Fig 4. Screening, analysis and histological investigations of Fig1a-transgene fish.

(A) Confirmation of transgene insertion by genomic PCR and sequencing. Lane 1 and 6, DNA marker; Lane 2, XY fish carrying Figla-transgene; Lane 3 and 4, using plasmid and water as template, respectively; Lane 5, XY control fish. (B) Comparison of GSI (Gonadal Somatic Index) of control and Fig1a-transgene XY fish. Data were expressed as means ± S.E.M. of control (n = 4) and Fig1a-transgene XY (n = 13) fish. Different letters indicate statistical differences at P<0.05. (C) Expression analysis of Figla gene in the testis of the Fig1a-transgene and control XY fish by real-time PCR. (D) Expression profiles of Figla in the gonad of control XX, Figla-transgene XY fish and control XY fish at 90 dah analyzed by Western blotting. β-Actin was used as reference protein to validate equal loading for Western blot analysis. O, Ovary; T, Testis; #1–4, four individuals of Figla-transgene XY. (E) Spermatogonia and all phases of spermatogenic cells could be detected in the testis of the control XY fish. However, only spermatogonia cells, but not later phase spermatogenic cells of spermatocytes and spermatids, were detected in Fig1a-transgene XY testes (F). Abundant expression of hrGFP (H) and Figla (J) were detected in the Fig1a-transgene XY testis, while no positive immunostaining was observed for hrGFP (G) and Figla (I) in the control testis. Arrows indicate positive immunostaining of respective genes. Inset represents the low magnified view of the respective gonads.

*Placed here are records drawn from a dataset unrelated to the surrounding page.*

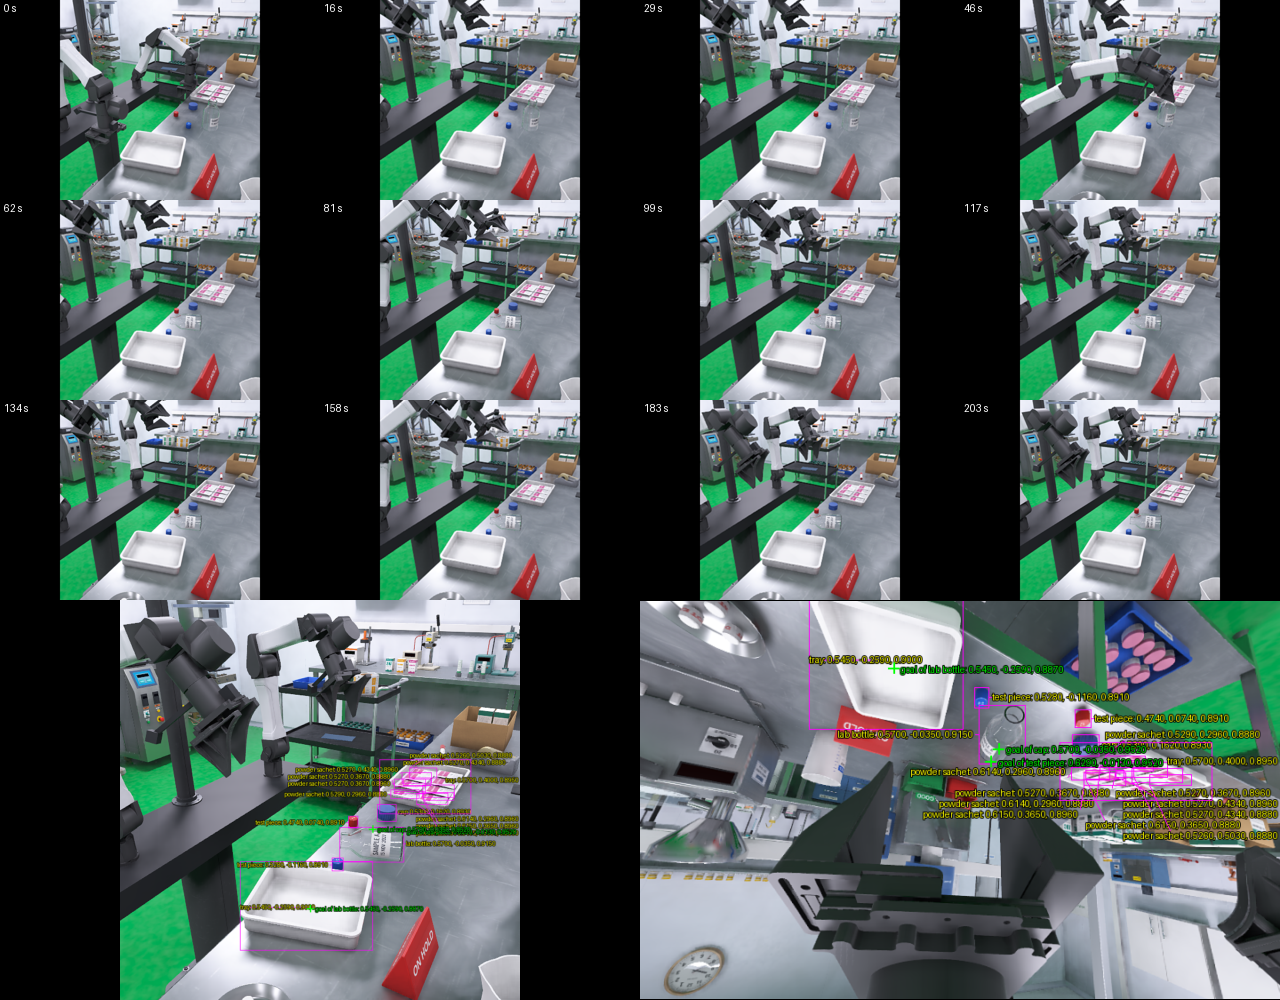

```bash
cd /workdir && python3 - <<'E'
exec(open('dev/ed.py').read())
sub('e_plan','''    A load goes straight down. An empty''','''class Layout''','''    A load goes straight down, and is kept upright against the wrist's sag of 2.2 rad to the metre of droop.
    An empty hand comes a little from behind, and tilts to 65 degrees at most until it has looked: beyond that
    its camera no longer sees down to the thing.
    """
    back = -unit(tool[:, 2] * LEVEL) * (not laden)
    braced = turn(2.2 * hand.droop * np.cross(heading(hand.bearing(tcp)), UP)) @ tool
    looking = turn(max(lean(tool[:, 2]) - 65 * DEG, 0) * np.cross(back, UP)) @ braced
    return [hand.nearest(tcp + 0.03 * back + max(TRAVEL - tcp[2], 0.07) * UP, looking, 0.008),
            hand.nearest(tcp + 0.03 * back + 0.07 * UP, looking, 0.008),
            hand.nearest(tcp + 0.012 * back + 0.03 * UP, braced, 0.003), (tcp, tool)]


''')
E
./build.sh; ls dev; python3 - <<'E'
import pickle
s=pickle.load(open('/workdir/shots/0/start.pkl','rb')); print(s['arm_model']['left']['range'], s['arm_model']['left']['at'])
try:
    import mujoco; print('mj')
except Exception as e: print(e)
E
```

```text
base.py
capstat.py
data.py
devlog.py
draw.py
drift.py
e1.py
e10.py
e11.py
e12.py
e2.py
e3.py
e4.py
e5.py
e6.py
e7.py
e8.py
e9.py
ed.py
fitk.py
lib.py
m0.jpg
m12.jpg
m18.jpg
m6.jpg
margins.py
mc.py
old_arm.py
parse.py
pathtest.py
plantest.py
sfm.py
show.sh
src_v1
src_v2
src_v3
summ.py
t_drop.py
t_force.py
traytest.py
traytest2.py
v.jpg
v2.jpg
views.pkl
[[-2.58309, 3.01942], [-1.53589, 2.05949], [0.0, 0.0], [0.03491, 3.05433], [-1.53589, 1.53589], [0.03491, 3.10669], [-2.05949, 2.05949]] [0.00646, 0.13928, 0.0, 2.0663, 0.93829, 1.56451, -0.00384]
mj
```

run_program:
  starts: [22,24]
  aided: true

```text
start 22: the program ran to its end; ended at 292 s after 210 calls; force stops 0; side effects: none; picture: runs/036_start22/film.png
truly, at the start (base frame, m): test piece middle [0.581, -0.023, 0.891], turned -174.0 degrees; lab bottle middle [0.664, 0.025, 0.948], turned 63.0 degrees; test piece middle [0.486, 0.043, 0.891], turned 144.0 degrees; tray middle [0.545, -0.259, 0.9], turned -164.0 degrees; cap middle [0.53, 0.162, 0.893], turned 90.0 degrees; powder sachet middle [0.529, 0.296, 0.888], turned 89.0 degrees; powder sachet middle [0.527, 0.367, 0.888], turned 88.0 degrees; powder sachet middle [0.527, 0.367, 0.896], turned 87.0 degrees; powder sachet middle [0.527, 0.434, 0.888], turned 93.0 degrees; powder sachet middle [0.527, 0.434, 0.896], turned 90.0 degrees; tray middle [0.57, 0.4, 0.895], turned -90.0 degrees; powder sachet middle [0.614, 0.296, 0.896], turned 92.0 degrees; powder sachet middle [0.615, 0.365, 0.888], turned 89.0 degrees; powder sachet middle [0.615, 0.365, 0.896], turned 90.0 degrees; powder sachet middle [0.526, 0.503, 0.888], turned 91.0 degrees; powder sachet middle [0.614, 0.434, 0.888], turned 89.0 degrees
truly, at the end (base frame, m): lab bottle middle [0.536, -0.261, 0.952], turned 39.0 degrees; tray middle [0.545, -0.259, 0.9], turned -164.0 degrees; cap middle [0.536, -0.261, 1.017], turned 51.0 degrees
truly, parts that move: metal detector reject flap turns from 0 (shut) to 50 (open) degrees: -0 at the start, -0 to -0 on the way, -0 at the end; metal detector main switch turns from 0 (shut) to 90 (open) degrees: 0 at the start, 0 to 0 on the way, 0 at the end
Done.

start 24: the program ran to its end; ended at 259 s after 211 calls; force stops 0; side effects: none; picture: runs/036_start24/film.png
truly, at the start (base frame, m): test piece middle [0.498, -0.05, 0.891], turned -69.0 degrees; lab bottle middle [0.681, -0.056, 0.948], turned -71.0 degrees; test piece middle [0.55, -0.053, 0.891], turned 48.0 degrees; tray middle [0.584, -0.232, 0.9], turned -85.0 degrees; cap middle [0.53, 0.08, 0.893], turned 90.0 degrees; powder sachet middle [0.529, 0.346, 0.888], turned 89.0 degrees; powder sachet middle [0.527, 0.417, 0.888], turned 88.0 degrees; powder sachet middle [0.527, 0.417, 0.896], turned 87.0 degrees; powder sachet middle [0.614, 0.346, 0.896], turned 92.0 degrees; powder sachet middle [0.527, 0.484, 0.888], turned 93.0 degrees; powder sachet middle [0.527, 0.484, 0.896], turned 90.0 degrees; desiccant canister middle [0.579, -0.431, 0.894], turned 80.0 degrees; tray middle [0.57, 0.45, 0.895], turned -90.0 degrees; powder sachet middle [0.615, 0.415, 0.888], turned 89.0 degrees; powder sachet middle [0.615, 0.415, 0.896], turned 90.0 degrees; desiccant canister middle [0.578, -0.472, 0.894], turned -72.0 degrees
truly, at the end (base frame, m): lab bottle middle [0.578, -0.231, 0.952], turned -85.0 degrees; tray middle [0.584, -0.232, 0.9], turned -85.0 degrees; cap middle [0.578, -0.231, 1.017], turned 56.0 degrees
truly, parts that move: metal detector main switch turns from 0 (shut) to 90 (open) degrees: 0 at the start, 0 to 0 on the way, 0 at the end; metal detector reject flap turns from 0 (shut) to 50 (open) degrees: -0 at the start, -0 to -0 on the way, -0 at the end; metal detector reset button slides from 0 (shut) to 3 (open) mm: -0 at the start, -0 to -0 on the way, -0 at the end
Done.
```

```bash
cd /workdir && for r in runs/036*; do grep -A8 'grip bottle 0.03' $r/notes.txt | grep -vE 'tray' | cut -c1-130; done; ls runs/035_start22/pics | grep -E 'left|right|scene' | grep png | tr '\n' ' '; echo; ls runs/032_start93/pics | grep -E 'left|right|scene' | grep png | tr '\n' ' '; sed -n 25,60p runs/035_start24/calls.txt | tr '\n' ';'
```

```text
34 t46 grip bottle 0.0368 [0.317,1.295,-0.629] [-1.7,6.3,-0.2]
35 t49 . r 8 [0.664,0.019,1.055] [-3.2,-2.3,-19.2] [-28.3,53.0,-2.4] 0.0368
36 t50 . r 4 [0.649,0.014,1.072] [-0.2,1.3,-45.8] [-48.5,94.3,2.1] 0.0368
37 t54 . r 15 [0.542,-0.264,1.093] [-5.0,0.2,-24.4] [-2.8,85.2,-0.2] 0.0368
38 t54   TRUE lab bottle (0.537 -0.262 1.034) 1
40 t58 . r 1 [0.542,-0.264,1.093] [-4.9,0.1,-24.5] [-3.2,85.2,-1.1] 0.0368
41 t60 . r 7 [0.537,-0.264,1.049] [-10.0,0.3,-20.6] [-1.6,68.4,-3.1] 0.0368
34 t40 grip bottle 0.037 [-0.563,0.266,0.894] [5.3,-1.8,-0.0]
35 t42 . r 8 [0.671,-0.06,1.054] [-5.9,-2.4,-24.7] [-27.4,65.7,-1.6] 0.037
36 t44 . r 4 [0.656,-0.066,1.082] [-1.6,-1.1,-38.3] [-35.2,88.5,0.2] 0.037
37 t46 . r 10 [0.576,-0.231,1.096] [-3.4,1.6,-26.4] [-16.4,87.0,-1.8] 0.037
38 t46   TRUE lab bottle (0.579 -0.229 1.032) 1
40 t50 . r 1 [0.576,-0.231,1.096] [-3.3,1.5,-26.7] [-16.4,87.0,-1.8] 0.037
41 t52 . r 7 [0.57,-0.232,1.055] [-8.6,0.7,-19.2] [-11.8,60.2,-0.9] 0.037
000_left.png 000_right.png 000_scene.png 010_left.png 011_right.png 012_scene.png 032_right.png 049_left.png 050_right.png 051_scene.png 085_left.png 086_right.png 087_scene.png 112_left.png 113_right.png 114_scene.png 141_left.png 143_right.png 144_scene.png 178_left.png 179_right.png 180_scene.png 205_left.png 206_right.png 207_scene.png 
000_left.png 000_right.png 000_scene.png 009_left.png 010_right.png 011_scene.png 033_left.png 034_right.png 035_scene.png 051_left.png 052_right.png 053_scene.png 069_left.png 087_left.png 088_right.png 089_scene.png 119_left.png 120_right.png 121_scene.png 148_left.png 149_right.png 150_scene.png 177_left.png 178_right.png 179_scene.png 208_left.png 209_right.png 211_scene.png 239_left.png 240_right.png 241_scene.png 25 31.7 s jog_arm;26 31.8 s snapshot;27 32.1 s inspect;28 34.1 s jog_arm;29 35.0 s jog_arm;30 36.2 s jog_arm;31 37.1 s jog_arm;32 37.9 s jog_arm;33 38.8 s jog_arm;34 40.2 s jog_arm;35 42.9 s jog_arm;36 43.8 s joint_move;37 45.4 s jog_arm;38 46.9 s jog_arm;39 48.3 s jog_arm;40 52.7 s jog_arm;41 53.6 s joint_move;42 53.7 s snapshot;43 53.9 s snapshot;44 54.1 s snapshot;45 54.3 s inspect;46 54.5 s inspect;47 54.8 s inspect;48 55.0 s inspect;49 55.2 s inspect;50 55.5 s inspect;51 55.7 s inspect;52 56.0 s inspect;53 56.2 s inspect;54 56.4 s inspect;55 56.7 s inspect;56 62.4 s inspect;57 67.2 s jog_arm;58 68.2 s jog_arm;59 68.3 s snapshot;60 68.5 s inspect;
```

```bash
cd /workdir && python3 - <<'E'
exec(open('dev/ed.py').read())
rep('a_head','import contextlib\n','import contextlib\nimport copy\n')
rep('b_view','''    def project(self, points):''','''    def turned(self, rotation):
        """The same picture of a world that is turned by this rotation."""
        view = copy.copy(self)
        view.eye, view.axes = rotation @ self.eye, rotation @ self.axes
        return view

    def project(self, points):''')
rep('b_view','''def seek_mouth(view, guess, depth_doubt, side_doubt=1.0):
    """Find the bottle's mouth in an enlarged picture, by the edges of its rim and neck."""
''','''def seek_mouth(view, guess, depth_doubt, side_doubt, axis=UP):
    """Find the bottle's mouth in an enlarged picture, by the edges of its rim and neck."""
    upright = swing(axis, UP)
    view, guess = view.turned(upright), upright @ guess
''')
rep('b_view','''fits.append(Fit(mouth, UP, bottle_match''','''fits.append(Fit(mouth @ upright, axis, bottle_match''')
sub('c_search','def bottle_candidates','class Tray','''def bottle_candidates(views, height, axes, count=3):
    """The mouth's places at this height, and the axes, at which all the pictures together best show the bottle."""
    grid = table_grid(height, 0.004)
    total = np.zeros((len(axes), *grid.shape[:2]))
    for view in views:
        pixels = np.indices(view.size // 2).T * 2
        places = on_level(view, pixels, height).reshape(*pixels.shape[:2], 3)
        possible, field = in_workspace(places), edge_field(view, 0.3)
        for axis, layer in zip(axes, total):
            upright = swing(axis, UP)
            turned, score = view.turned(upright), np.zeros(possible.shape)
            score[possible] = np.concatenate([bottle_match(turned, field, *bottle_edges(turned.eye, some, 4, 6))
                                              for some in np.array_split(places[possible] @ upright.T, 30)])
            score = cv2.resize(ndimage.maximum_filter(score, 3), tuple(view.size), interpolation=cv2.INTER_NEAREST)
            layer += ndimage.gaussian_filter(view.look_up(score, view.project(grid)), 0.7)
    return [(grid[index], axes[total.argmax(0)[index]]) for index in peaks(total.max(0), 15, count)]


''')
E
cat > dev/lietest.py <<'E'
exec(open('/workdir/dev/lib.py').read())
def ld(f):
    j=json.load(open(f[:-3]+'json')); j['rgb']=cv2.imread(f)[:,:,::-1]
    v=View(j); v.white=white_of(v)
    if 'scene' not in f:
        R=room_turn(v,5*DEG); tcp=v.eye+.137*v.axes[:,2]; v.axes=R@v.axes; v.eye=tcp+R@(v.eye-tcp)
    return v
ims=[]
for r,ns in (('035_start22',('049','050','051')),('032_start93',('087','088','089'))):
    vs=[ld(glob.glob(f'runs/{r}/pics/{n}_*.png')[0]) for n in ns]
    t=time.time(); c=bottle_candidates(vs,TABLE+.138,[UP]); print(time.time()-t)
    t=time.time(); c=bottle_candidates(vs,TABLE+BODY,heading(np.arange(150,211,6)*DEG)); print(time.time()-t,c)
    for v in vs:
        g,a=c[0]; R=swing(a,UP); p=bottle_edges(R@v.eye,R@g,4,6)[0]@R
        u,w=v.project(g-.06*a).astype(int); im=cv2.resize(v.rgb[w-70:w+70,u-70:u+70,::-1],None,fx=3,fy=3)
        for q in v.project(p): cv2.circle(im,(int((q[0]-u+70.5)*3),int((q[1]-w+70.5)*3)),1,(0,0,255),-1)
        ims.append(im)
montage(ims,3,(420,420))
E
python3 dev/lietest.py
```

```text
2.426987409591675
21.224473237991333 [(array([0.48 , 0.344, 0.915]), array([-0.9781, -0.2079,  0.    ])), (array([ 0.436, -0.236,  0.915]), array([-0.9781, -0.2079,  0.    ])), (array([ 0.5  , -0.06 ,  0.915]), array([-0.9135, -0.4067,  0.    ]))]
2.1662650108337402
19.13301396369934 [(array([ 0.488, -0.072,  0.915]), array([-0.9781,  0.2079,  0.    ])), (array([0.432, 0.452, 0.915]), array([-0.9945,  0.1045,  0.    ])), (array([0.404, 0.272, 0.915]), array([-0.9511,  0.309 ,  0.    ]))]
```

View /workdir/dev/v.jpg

Fig 5. Effects of Fig1a over-expression on subcellular re-organization of somatic and germ cell markers.

No significant difference of Dmrt1, Cyp17a1 and StAR were detected between Fig1a-transgene (A, C, E) and control group (B, D, F). Abundant expression of Sycp3 was detected in the testis of the control fish (H), while no positive immunostaining for Sycp3 was detected in the testis for the Figla-transgene fish (G). Arrows indicate positive immunostaining for each gene.

Fig 6. Comparative transcriptional profiling of Figla-transgene and control XY fish.

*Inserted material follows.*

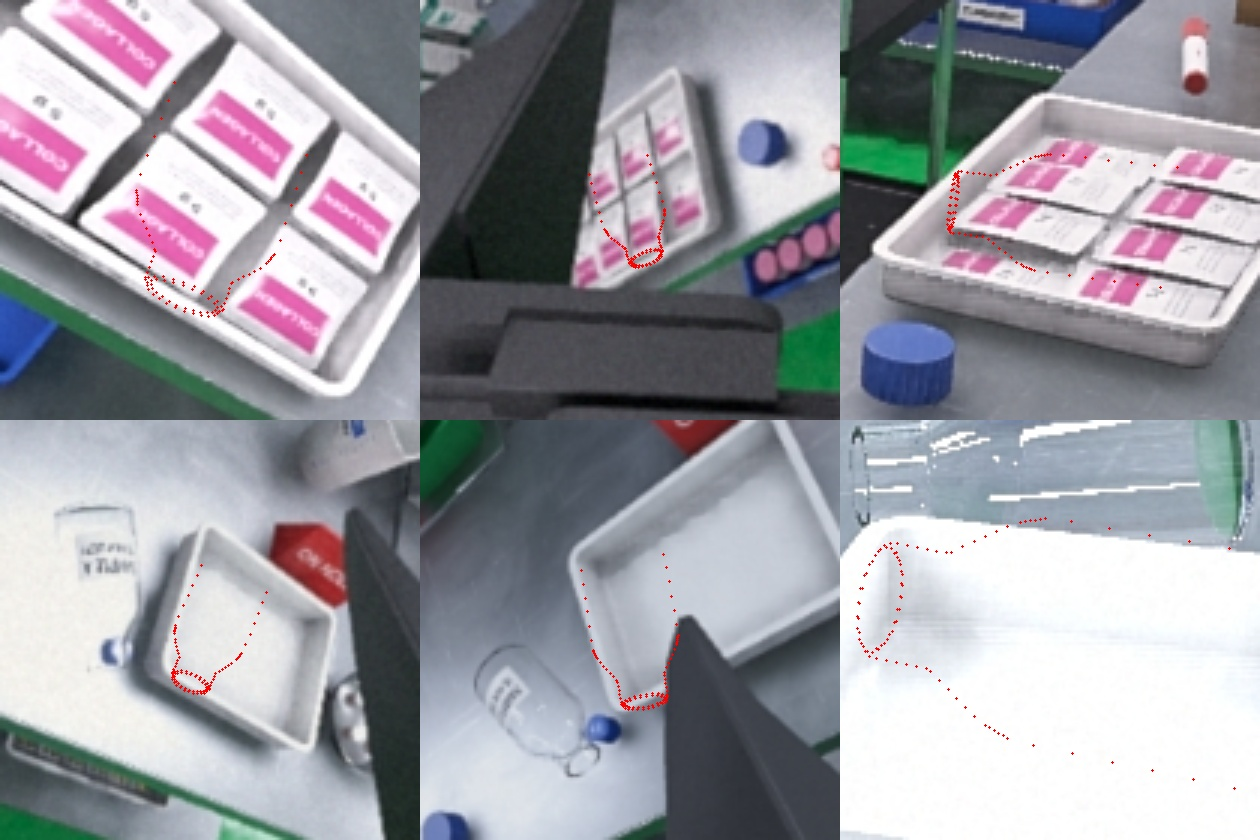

Expression of dmrt1, prm, cyp17a1, hsd3b1 and star in Figla-transgene and control fish at 90 dah were measured by real-time PCR. Relative mRNA levels were represented as means ± S.E.M. of 3 independent samples for the control fish and 5 samples for the Figla-transgene fish. *, indicates the significant difference (P<0.05) between the control and Figla-transgene fish.

Fig 7. Comparison of serum 11-KT levels between Figla-transgene and control XY fish.

Results were presented as means ± S.E.M. of 6 independent samples, respectively.